Postby paulcadogan » Tue Mar 10, 2015 7:57 pm

alecsandros wrote:ALso, Prinz Eugen's log mentions a detection of 2 new contacts at around 5:30, not 05:00...


Hmmm... Prinz Eugen's KTB is very confusing:

Brinkmann notes this in sequence:

At 0407, noises were heard by the GHG bearing 286 degrees. (If that is "true" that would be on the starboard bow if the ship was on 220 which makes no sense). Then at 0425 the GHG reported torpedo noises bearing 195 degrees (just fwd of the port beam) which were attributed by Brinkmann to a mistaken bearing caused by the ships to port. THEN almost an hour later at 0521 the two ships turn to port to 170.

(Note - this can't be a mix up of time conversion since the 0425 entry comes ahead of the 0521. So 0425 is not really 0525. :?: )

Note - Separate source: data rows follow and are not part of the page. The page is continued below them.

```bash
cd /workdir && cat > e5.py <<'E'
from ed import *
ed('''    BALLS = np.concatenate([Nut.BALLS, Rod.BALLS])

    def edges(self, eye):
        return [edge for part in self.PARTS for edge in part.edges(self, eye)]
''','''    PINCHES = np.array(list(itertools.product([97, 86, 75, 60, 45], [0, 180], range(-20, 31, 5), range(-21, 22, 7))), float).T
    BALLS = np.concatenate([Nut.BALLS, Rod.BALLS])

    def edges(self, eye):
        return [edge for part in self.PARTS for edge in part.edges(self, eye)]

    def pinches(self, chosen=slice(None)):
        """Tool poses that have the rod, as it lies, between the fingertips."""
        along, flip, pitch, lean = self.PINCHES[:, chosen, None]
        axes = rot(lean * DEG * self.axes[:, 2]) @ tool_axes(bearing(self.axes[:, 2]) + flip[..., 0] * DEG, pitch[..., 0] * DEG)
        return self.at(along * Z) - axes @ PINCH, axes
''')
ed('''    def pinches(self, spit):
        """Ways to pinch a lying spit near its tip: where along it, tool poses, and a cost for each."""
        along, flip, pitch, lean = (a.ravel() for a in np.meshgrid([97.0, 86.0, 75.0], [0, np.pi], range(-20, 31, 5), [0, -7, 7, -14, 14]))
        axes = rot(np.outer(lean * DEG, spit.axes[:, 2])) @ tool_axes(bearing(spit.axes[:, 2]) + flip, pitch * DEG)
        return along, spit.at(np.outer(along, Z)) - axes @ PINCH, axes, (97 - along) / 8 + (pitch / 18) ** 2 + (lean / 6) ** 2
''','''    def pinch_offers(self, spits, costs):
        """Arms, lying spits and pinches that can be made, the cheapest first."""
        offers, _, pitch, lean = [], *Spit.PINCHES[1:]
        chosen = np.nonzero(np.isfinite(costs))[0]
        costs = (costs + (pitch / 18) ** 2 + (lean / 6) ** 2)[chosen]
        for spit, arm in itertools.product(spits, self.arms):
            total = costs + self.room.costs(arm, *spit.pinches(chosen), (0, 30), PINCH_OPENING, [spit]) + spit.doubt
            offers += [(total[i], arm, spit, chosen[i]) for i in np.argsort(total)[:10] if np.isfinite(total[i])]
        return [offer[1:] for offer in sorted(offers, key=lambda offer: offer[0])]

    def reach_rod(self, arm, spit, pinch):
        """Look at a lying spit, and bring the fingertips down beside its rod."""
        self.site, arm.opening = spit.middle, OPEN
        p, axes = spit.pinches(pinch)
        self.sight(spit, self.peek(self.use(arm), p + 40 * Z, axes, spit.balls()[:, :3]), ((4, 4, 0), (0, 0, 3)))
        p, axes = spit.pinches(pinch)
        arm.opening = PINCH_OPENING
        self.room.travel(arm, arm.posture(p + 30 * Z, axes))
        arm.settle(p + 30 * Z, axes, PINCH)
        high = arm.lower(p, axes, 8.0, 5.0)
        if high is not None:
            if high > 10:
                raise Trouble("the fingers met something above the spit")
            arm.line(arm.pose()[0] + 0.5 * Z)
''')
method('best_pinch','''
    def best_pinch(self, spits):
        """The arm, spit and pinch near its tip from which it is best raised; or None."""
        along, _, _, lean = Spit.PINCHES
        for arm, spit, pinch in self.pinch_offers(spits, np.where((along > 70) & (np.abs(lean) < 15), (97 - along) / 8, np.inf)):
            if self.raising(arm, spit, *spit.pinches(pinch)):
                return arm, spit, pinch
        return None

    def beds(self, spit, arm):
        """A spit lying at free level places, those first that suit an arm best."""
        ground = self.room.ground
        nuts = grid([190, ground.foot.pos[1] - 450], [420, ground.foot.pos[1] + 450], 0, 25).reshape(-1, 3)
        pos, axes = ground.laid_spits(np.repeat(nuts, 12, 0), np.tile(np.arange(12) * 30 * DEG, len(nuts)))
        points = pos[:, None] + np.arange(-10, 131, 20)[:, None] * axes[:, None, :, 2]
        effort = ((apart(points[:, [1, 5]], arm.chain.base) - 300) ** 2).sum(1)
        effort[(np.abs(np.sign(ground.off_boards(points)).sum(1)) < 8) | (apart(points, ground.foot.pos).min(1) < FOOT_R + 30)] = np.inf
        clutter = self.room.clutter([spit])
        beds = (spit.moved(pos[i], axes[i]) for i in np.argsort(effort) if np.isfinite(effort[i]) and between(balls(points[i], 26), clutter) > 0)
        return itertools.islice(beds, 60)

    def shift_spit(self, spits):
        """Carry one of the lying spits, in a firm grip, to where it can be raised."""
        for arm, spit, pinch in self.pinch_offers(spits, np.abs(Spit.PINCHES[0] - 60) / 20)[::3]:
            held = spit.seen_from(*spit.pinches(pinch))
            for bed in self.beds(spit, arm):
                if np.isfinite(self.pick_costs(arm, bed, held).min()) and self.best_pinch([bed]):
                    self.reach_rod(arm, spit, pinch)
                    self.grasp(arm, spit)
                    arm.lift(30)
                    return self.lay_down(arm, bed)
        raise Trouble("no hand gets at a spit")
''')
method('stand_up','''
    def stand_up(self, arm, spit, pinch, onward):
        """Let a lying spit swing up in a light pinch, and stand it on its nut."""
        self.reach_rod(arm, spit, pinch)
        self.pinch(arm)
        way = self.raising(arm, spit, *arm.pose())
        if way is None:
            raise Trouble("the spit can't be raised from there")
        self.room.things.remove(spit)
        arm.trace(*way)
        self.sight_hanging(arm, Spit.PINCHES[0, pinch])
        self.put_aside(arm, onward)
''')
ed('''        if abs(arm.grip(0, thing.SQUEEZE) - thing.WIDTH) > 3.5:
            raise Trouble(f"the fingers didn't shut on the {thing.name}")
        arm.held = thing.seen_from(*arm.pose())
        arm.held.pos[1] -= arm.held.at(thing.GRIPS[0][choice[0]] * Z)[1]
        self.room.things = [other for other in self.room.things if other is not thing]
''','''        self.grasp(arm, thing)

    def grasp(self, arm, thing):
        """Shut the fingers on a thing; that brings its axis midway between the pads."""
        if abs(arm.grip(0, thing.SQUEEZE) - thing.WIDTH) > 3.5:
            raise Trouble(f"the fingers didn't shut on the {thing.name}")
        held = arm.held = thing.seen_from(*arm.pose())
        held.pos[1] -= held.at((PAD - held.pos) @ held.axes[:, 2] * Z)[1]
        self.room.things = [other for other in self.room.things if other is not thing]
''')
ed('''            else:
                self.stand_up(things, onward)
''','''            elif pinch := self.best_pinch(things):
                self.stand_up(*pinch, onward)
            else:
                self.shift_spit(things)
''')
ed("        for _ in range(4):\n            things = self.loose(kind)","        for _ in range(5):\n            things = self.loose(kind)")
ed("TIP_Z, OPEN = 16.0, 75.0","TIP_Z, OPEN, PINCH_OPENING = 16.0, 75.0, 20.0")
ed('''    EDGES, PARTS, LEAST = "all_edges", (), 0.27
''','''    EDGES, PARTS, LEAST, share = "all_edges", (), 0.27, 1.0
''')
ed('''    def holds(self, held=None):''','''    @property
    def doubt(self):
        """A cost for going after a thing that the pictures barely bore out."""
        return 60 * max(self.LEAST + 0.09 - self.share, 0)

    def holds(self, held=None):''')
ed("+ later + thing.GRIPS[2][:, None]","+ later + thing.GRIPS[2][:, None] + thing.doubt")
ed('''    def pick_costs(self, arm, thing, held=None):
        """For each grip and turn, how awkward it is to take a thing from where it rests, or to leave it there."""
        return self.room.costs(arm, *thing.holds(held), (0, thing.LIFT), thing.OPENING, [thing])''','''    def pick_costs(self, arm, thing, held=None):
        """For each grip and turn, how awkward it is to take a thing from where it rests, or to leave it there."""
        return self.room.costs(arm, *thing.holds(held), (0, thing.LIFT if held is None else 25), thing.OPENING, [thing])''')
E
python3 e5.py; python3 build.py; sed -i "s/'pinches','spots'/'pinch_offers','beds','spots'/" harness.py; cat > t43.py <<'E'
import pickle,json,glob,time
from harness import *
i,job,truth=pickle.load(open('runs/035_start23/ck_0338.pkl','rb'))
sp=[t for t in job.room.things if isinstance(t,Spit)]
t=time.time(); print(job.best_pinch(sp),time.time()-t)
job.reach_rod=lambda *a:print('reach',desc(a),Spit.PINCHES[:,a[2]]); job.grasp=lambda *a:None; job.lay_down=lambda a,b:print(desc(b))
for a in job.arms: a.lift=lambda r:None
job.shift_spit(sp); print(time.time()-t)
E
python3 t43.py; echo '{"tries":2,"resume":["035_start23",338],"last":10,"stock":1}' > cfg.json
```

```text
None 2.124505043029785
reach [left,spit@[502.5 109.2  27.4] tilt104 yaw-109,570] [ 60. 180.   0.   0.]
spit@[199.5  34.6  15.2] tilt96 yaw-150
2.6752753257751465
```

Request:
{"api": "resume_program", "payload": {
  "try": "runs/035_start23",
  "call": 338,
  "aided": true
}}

Schmalenbach reports something completely different:

At estimated 0425 (which has 0525 GMT in brackets) the listening room reported propeller noises bearing 242 or 252 degrees, specifying two targets and after a few minutes smoke was seen from the foretop in that direction and all this was duly reported to Brinkmann.

So Brinkmann writes torpedo noises at 0425 (0525??), Schmalenbach specifies propeller noises from two contacts at about 0525, then smoke.

But at 0525, if that time is accurate, the ships are already on course 170.

What gives?? :?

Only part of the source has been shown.